Parmi les nouvelles missions assignées au régulateur, figure le suivi des marchés de services de transport ferroviaire, en particulier le suivi de la situation de la concurrence, qui a conduit à la création d'un observatoire des marchés, multimodal depuis qu'il prend en compte le secteur de l'autocar. Cet observatoire est un outil au service et de l'exécutif et du législateur pour tout ce qui concerne les décisions en matière de politique de transport.

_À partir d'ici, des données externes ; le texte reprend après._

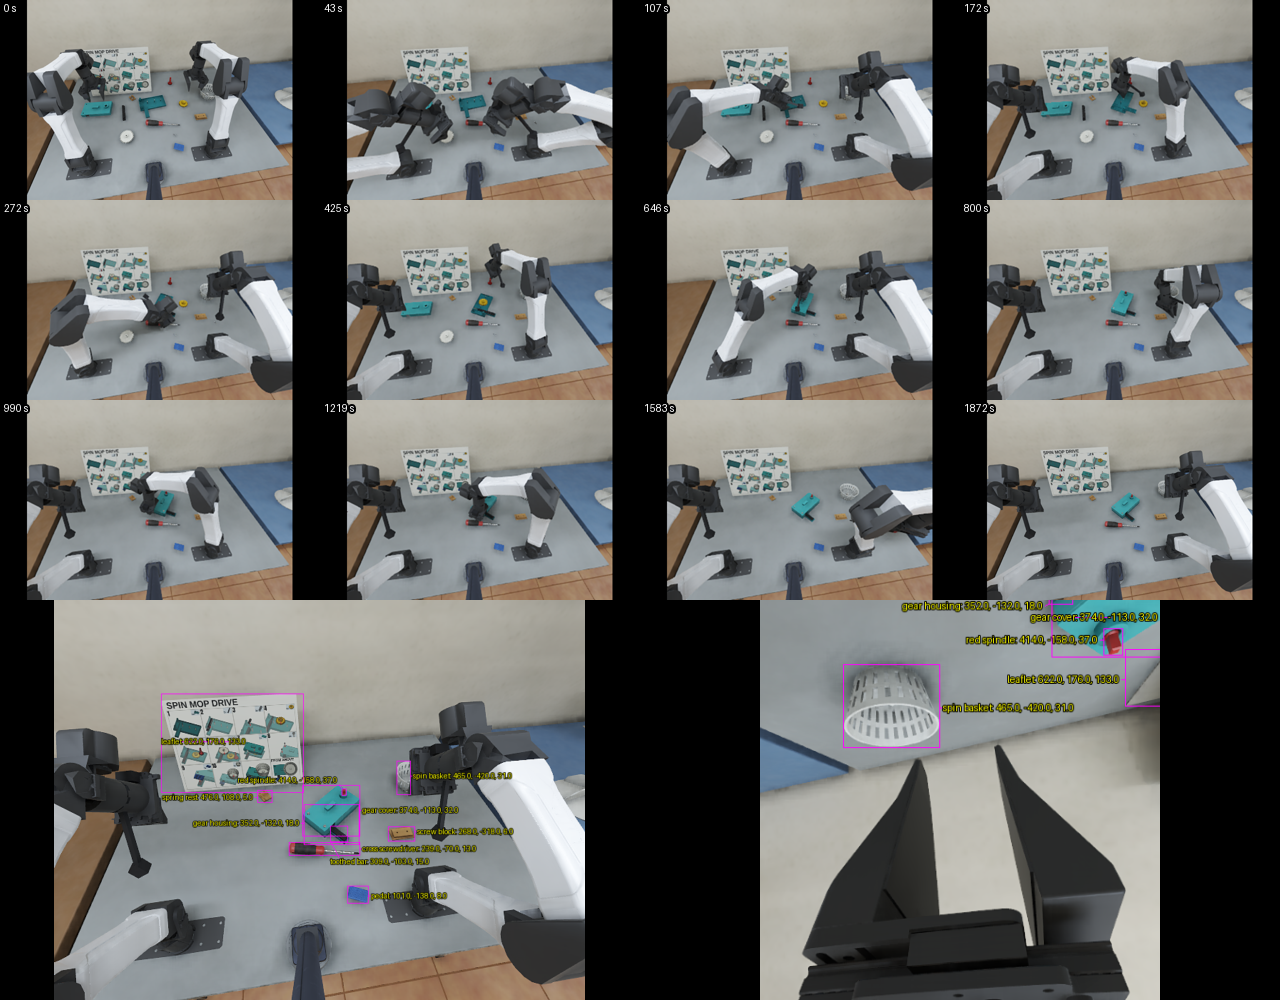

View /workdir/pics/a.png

Après la loi de 2014, la loi Macron de 2015 a ouvert à l'ARAFER un nouveau champ de compétences en matière de régulation de transport routier de voyageurs, avec les missions que vous connaissez : accompagnement de la libéralisation pour les lignes de moins de 100 kilomètres – il s'agit d'éviter toute concurrence déloyale avec les services concédés et, notamment, les TER – ; suivi du marché avec la publication d'un rapport annuel – on sait ainsi qu'entre le dernier trimestre 2015 et le premier trimestre 2016, la fréquentation des lignes d'autocars mises en place a connu une augmentation de 80 % – ; enfin, régulation des gares routières – sujet essentiel si l'on veut assurer l'égal accès de tous les opérateurs autocaristes au réseau routier. Or, la réglementation en la matière date de l'ordonnance de 1945 ; autrement dit, le statut des gares routières n'a été modifié depuis ni par la loi ni par décret. Il a donc été décidé d'ouvrir un registre des gares routières, gares dont l'accès est contrôlé par l'ARAFER.
Enfin, en ce qui concerne la régulation du secteur autoroutier, l'ARAFER a pris des décisions pour contester la composition des marchés de sociétés concessionnaires d'autoroutes. Pour ce qui est du suivi économique et financier des contrats de concession, l'Autorité rend un avis simple sur les nouveaux projets, sur les avenants de contrats quand ils ont un impact, sur la tarification ou sur la durée des contrats, et publie des rapports annuels sur les comptes des concessionnaires et leur rentabilité, ce qui évitera la réitération des mauvaises surprises de 2015, lorsque nous avons pris connaissance du rapport de la Cour des comptes et de l'Autorité de la concurrence sur les marges dégagées par certaines sociétés d'autoroute.
M. Pierre Cardo m'a fait part de deux catégories de difficultés. La première concerne les moyens : entre 2015 et 2016, alors que toutes les compétences nouvelles prévues par la loi Macron ont été assumées par l'ARAFER, ni le budget – 11,1 millions d'euros – ni les moyens en personnels – 68 équivalents temps plein, à savoir une petite structure, ce qui ne retranche rien à sa qualité – n'ont été augmentés. Aussi le président Pierre Cardo a-t-il demandé que l'effectif théorique soit porté à 77 équivalents temps plein. Le Gouvernement s'est engagé à apporter une réponse dans le cadre du projet de loi de finances pour 2017. Or, comme ce n'est pas le Gouvernement mais le Parlement qui fait le budget, ce dernier sera sans doute attentif à ce que ces engagements soient tenus.